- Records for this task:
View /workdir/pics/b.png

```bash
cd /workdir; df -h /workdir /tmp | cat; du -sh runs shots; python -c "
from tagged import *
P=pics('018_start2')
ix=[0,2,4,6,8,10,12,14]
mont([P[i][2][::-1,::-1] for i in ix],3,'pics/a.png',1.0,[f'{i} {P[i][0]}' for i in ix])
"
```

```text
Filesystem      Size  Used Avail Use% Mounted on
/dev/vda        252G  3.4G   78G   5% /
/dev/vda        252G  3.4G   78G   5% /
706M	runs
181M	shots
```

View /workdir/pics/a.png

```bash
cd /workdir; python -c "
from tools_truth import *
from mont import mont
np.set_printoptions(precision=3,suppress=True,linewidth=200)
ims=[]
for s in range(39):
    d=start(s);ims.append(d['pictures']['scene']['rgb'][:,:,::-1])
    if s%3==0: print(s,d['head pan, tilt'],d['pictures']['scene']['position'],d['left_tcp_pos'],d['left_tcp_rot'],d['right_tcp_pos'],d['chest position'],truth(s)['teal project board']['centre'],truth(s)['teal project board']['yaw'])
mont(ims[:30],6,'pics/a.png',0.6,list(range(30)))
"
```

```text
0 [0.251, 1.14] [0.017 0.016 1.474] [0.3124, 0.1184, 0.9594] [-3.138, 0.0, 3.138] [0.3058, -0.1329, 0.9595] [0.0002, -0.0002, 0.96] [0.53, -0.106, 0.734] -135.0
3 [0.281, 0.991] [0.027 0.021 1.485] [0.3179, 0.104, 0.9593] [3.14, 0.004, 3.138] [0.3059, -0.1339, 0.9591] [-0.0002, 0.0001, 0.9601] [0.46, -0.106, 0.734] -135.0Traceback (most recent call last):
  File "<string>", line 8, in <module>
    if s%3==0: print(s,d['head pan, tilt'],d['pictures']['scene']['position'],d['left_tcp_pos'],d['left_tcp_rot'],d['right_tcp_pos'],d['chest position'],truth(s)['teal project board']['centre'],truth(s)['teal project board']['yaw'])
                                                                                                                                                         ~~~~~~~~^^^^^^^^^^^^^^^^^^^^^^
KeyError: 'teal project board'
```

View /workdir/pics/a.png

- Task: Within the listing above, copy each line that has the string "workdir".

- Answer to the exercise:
View /workdir/pics/b.png
cd /workdir; df -h /workdir /tmp | cat; du -sh runs shots; python -c "
View /workdir/pics/a.png
cd /workdir; python -c "
View /workdir/pics/a.png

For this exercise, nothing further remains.